A full Federal Court has emphasised the important role drug and alcohol testing plays in ensuring workplace safety, in rejecting the CFMEU's bid to ban testing on a major Victorian motorway upgrade.

The union last year objected to the tests, arguing they were not prescribed in the 1993 Victorian Building Industry and Other Drugs Policy, which was incorporated into the relevant enterprise agreements.

A Fair Work Australia Commissioner found in the CFMEU's favour, but project principal contractor Thiess Pty Ltd, and subcontractor Wagstaff Piling Pty Ltd, successfully appealed against the decision to an FWA full bench.

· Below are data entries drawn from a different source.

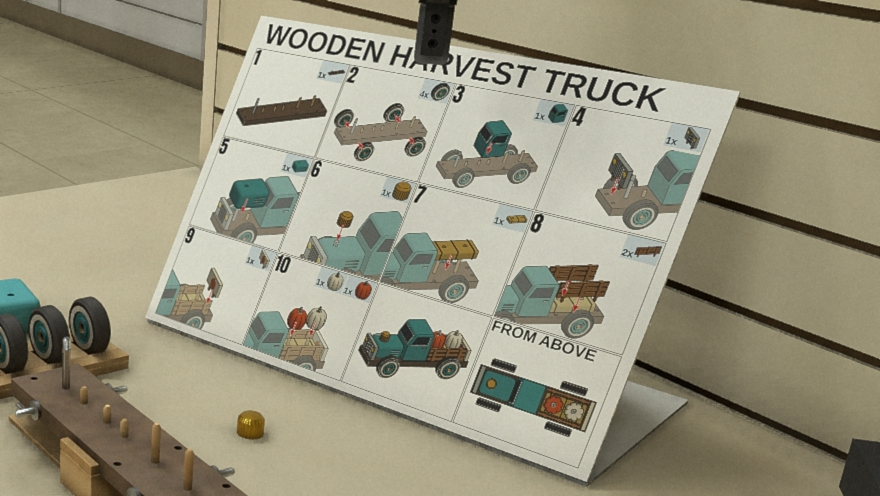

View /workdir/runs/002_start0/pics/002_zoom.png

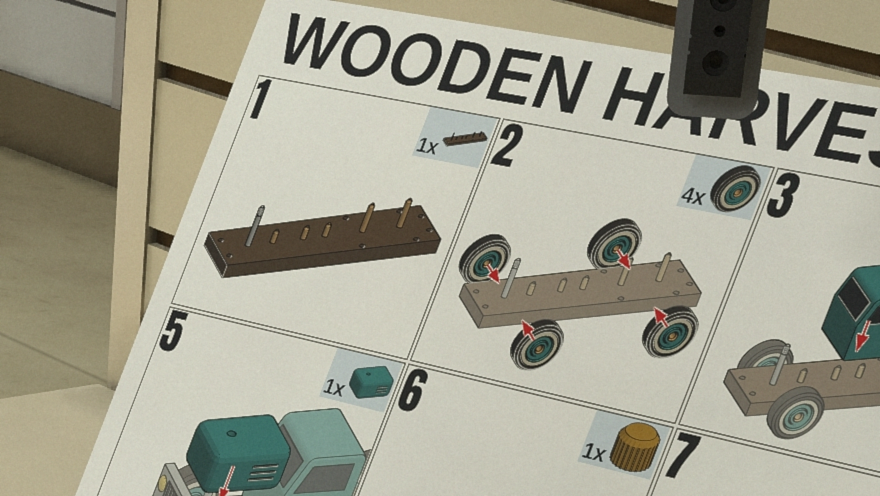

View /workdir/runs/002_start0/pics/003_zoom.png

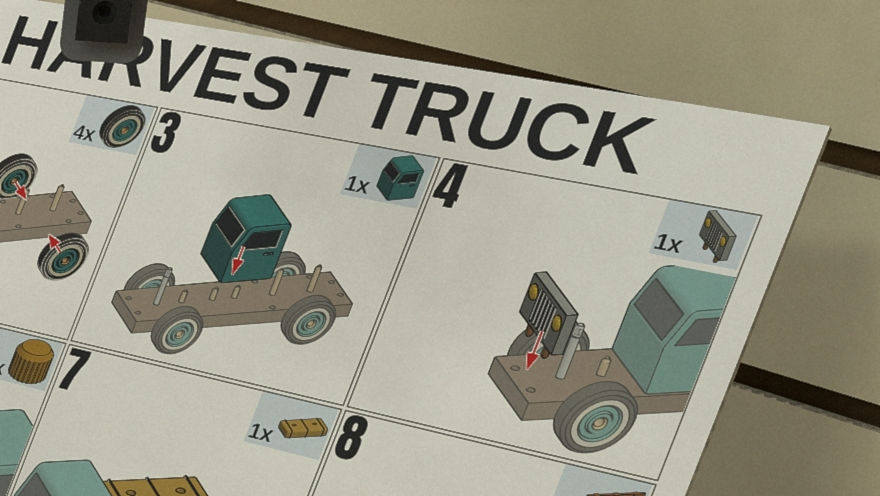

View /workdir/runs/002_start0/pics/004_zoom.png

In an October 2011 ruling, the bench found that while the 20-year-old policy was "silent" on compulsory workplace drug and alcohol testing, which was rare in the early 1990s, it did not prohibit it.

The union appealed, and told Federal Court Justices Robert Buchanan, Geoffrey Flick and Anna Katzmann the rarity of drug and alcohol testing in 1993 was irrelevant, and the FWA full bench fell into jurisdictional error in considering it.

It also argued there was no evidence that random drug and alcohol tests would improve worker safety on the project.

But Justices Buchanan and Katzmann found that while the 1993 policy did not address testing, it strictly forbade people who were under the influence of drugs and alcohol from working on building sites.

"Every employer also owes a duty of care to its employees to take reasonable care [under the Victorian OHS Act] for their safety," they said, in dismissing the union's application yesterday.

"The policy acknowledged the risks to safety posed by employees affected by drugs or alcohol at a building site.

"In those circumstances, at least, an employer who took the precaution of first ascertaining whether drugs or alcohol have been imbibed as a step towards protecting the safety of employees at the workplace may be seen to be attending to its own obligations."

In a separate decision, Justice Flick also rejected the appeal.

Testing regimes vital and reasonable: employers

The Ai Group welcomed the decision, saying it was vital in helping employers and managers comply with their "onerous" OHS obligations.

"It is vital that employers be permitted to implement fair and reasonable safety policies in hazardous work environments which are aimed at protecting workers, members of the public and other persons, like the policy implemented by Thiess and its subcontractors on the [motorway project]," Ai Group chief executive Innes Willox said.

"In hazardous work environments, nowadays there is a wide acceptance in Australia and overseas that an appropriately structured and implemented alcohol and drug testing regime is an important and reasonable control mechanism to address the substantial risk of employees working while under the influence of alcohol or drugs."

Construction, Forestry, Mining & Energy Union v Wagstaff Piling Pty Ltd [2012] FCAFC 87 (14 June 2012)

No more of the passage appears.